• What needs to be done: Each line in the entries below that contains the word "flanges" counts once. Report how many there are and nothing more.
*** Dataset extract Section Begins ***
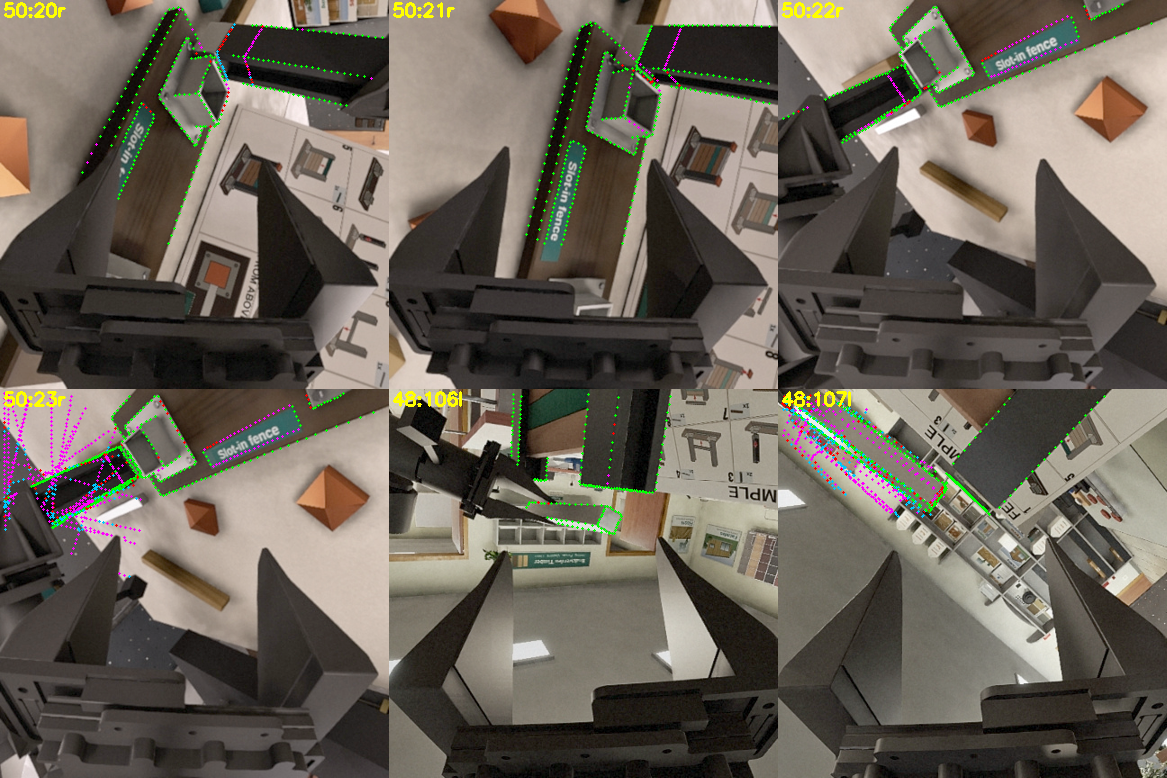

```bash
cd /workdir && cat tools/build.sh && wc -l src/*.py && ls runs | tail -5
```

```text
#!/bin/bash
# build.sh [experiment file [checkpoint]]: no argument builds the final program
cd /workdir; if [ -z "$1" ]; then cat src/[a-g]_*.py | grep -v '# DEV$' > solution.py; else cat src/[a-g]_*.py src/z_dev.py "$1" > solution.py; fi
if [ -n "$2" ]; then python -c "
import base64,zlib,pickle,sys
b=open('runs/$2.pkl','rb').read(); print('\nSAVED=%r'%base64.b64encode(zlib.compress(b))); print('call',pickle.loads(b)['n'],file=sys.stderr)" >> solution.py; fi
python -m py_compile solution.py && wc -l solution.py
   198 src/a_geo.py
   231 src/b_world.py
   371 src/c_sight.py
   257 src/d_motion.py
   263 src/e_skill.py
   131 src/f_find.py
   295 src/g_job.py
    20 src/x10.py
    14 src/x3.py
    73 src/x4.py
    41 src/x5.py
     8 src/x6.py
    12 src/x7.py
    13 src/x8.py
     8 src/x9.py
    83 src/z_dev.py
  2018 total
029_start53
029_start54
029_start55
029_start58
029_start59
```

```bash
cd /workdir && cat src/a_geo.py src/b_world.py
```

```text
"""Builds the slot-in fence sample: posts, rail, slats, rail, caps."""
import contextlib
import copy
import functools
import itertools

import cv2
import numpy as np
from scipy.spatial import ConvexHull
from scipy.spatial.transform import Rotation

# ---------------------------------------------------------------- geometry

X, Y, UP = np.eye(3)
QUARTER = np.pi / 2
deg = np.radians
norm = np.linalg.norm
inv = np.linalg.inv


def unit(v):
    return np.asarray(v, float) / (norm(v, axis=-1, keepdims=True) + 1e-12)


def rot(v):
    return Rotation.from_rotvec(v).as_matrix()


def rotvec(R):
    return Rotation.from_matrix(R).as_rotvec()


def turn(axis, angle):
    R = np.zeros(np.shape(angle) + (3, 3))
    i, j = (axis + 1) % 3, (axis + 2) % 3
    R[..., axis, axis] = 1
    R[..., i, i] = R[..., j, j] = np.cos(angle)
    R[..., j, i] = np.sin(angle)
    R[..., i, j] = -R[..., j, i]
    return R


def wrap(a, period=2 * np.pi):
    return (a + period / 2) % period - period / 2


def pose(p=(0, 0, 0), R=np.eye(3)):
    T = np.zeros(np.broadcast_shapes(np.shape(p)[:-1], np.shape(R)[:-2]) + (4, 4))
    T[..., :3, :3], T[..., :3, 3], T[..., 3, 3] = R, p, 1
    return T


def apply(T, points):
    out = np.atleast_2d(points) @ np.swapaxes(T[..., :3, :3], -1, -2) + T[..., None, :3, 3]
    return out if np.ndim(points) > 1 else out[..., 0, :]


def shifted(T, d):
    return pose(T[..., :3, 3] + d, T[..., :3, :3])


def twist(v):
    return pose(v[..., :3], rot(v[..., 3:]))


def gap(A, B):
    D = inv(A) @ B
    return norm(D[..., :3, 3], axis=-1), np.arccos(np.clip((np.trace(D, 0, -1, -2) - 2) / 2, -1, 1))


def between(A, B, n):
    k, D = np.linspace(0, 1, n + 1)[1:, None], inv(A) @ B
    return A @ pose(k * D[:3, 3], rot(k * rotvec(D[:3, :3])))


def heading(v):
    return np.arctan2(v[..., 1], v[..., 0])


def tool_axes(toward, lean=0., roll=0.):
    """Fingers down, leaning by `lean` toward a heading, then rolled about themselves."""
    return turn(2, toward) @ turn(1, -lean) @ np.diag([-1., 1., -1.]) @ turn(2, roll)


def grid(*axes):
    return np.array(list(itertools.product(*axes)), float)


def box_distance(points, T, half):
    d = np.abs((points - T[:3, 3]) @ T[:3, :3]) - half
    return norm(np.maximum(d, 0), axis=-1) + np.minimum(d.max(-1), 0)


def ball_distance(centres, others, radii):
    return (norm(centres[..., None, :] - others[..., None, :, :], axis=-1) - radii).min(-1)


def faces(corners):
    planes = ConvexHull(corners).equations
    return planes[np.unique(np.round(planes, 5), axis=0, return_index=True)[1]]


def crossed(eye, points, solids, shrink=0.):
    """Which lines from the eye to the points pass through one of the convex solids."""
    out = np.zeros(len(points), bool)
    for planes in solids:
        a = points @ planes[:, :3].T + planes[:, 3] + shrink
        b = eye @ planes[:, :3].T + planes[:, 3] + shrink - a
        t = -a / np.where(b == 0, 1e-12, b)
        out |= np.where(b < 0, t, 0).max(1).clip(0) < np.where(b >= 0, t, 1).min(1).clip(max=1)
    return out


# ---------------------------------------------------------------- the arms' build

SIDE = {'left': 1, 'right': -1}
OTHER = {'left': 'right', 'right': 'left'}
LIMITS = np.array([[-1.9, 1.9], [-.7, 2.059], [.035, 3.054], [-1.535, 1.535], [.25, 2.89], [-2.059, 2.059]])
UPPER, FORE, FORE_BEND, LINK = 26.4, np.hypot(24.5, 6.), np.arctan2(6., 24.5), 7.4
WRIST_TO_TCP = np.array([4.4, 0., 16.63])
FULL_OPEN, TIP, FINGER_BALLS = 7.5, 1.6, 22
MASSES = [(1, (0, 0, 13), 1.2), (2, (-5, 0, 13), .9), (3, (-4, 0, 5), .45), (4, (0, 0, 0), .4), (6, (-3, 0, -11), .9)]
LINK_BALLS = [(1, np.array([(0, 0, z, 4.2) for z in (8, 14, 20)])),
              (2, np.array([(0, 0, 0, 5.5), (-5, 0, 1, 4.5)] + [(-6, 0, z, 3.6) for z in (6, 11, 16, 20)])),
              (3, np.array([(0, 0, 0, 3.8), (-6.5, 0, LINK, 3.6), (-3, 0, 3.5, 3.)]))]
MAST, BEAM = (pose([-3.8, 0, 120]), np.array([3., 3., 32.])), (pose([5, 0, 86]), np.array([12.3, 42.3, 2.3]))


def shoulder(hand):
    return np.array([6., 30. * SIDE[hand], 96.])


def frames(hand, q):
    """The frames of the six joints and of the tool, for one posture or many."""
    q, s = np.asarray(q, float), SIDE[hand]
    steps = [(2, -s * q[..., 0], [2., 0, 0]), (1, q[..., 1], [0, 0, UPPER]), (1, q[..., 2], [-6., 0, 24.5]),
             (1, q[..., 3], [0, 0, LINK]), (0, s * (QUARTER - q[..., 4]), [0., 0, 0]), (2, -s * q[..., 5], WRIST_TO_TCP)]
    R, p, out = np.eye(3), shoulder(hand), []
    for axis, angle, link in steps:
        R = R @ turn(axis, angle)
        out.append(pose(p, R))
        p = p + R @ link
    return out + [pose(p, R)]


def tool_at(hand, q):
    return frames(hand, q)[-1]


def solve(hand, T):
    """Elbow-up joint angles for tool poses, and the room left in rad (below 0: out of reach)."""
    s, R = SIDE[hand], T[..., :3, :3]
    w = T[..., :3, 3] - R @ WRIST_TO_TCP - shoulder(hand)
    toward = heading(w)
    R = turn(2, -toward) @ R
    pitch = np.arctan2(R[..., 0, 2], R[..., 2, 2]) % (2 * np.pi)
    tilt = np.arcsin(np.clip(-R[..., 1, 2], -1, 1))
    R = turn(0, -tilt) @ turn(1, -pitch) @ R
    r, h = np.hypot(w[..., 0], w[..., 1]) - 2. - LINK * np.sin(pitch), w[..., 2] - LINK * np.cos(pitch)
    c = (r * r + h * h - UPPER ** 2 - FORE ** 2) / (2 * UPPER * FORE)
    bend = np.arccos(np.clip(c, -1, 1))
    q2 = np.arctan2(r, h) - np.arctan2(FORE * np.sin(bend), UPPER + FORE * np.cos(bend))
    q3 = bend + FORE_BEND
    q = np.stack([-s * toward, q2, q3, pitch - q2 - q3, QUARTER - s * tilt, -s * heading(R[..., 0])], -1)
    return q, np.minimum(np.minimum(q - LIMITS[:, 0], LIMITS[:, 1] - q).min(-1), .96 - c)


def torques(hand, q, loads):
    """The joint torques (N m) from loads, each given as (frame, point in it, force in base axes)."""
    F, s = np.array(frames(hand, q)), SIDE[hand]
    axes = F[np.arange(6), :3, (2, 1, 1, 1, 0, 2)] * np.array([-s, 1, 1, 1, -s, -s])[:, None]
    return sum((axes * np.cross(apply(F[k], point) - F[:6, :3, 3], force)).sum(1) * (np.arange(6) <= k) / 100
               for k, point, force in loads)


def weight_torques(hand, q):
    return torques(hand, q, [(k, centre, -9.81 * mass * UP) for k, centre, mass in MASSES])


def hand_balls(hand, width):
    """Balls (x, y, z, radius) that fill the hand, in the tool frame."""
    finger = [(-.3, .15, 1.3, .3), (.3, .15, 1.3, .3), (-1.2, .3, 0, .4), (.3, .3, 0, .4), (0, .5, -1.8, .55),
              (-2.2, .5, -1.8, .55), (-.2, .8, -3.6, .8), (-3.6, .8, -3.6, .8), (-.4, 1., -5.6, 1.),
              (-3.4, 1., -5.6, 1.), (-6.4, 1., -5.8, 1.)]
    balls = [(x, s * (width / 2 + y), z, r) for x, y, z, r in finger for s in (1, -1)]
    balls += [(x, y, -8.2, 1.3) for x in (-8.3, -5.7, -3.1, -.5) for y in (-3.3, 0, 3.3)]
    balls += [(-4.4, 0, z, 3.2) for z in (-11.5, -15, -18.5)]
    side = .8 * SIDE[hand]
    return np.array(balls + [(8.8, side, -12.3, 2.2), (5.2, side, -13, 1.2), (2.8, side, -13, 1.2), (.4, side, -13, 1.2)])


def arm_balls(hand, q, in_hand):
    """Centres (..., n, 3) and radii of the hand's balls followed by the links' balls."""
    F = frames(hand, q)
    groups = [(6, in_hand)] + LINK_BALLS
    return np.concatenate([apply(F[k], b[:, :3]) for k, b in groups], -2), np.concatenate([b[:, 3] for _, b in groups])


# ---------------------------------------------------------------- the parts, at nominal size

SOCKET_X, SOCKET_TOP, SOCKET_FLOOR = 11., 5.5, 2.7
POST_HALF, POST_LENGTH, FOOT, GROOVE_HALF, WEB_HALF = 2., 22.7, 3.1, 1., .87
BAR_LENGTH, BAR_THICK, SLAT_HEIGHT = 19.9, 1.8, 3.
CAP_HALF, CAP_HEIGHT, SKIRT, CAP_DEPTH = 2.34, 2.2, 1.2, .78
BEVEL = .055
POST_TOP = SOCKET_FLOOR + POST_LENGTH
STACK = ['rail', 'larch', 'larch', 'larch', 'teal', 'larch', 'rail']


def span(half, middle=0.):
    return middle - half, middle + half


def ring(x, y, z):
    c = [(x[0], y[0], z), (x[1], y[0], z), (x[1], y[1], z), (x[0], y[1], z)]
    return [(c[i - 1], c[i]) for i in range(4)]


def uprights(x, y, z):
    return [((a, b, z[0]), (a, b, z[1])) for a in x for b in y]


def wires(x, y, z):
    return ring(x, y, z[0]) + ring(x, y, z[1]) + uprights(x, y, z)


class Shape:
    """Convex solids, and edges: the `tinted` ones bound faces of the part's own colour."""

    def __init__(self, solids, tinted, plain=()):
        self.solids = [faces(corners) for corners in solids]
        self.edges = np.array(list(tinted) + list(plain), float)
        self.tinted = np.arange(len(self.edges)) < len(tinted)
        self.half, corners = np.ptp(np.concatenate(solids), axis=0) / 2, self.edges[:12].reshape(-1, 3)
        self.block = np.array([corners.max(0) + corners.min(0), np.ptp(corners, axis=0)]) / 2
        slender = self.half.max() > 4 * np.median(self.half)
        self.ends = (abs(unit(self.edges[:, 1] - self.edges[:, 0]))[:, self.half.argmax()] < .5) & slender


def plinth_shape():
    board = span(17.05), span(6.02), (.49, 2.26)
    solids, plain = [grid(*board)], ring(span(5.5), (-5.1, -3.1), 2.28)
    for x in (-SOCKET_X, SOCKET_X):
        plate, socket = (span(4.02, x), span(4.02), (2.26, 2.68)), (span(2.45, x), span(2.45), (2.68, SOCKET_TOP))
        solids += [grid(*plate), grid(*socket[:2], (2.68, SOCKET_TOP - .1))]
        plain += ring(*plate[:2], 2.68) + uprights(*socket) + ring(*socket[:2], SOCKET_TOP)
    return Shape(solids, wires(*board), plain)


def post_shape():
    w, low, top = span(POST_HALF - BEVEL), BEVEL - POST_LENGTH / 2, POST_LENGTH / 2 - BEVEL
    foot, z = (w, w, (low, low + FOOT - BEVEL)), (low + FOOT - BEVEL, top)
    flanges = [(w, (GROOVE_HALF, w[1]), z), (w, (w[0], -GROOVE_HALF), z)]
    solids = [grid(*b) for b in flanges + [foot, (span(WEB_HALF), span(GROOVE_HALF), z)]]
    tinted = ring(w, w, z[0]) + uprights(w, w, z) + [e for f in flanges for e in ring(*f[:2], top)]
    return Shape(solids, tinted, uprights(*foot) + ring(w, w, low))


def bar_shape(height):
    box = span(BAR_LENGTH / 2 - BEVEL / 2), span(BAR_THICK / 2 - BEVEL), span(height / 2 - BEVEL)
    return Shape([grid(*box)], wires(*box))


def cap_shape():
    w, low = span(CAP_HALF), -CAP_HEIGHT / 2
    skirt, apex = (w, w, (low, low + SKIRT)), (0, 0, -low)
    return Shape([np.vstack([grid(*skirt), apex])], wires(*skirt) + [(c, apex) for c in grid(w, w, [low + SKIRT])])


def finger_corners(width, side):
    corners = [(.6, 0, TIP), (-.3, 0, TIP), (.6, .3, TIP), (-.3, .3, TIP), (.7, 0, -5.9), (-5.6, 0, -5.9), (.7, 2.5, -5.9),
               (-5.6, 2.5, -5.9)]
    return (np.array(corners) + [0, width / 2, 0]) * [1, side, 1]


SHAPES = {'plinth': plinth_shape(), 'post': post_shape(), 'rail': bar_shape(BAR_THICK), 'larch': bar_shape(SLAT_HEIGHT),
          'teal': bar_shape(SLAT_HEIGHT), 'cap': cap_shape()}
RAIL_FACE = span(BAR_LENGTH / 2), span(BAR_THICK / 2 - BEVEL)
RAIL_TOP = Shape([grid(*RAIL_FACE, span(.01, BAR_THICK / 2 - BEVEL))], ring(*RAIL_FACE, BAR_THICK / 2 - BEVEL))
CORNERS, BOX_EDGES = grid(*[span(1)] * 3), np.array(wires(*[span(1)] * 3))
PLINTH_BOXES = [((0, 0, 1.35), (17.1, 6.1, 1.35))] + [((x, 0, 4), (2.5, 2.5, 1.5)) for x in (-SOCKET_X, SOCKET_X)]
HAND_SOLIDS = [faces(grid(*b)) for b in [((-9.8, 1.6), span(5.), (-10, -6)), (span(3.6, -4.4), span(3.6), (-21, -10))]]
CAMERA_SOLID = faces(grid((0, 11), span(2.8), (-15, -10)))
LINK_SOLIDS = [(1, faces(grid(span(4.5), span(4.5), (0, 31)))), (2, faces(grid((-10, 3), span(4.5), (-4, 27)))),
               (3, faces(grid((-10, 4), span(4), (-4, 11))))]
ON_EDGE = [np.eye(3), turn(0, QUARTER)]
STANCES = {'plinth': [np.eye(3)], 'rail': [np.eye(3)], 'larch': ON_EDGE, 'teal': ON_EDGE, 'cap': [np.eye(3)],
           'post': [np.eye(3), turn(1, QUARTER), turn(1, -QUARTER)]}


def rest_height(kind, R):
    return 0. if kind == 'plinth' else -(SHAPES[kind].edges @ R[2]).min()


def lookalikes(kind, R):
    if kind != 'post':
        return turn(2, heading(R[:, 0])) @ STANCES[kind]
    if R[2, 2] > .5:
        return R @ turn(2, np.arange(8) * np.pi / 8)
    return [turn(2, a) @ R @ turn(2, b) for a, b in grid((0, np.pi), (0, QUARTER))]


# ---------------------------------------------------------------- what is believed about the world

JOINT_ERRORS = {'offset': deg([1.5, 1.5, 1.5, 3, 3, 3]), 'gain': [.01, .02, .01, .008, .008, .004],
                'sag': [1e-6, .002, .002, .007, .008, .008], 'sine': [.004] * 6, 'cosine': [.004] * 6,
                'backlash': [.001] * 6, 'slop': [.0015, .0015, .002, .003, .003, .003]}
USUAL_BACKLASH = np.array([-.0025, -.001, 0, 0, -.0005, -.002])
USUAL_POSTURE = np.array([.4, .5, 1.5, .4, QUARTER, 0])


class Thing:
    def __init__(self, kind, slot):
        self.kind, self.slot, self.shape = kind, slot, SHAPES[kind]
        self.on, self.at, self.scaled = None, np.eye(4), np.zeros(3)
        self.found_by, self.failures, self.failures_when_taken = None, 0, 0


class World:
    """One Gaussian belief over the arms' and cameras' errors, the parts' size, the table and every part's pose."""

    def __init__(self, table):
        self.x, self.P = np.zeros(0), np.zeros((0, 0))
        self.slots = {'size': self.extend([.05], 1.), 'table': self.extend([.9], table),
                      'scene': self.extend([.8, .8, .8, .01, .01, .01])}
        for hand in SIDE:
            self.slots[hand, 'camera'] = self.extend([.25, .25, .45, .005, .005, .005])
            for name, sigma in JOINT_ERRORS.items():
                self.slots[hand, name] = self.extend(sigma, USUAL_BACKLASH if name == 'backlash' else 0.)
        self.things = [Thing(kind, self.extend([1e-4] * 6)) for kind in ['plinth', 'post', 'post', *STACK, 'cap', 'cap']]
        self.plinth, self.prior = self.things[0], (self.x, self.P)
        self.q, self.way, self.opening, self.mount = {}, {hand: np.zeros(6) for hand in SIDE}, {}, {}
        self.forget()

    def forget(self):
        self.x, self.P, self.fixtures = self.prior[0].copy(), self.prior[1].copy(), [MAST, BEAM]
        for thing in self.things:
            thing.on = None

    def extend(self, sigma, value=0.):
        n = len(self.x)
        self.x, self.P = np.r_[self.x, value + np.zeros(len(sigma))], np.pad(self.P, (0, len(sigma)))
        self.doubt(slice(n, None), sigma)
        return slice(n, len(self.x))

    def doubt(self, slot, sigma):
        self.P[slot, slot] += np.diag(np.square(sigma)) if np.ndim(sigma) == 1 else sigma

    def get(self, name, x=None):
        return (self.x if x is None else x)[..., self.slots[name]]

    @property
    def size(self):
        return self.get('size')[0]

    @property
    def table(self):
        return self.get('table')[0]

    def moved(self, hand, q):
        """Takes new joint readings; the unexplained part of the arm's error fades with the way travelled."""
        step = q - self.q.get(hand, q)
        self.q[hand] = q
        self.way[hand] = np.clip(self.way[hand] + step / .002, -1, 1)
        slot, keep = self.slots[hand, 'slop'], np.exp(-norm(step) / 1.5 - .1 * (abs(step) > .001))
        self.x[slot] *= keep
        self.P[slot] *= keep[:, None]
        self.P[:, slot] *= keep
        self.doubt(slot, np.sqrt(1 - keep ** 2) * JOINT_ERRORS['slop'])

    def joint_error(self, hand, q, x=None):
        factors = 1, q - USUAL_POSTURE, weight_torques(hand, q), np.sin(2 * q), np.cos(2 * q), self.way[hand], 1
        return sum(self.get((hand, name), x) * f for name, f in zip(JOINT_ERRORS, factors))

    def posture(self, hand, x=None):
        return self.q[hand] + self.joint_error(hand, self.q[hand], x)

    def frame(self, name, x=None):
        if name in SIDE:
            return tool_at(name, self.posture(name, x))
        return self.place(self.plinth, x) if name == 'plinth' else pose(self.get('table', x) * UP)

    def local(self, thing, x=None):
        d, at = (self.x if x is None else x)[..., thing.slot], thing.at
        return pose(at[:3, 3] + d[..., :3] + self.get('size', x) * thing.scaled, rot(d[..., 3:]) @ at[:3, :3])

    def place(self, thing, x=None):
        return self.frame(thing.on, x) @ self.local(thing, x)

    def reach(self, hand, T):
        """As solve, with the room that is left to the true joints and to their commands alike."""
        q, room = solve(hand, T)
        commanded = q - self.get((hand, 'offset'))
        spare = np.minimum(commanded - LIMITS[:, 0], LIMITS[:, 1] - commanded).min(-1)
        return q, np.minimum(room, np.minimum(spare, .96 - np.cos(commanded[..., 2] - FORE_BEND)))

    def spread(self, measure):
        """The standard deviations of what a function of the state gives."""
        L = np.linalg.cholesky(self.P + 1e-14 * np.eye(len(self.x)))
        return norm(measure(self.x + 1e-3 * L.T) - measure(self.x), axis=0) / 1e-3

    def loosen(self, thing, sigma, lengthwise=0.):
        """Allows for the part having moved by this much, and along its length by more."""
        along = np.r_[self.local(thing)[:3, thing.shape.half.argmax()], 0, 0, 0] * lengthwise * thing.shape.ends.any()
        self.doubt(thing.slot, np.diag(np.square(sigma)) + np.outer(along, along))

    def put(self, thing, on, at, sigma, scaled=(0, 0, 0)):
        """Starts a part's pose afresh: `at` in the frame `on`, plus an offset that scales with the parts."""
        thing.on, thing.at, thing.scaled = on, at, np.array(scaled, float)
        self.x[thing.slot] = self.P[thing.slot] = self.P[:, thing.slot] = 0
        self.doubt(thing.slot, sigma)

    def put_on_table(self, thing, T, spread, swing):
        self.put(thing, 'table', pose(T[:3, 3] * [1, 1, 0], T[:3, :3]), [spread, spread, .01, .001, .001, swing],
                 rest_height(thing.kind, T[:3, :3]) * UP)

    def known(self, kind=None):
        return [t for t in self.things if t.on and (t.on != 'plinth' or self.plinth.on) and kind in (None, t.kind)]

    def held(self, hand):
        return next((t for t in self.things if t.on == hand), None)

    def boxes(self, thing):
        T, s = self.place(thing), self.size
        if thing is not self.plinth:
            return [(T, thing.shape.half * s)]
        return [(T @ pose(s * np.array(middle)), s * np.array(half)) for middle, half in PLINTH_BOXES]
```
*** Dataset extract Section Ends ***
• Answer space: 3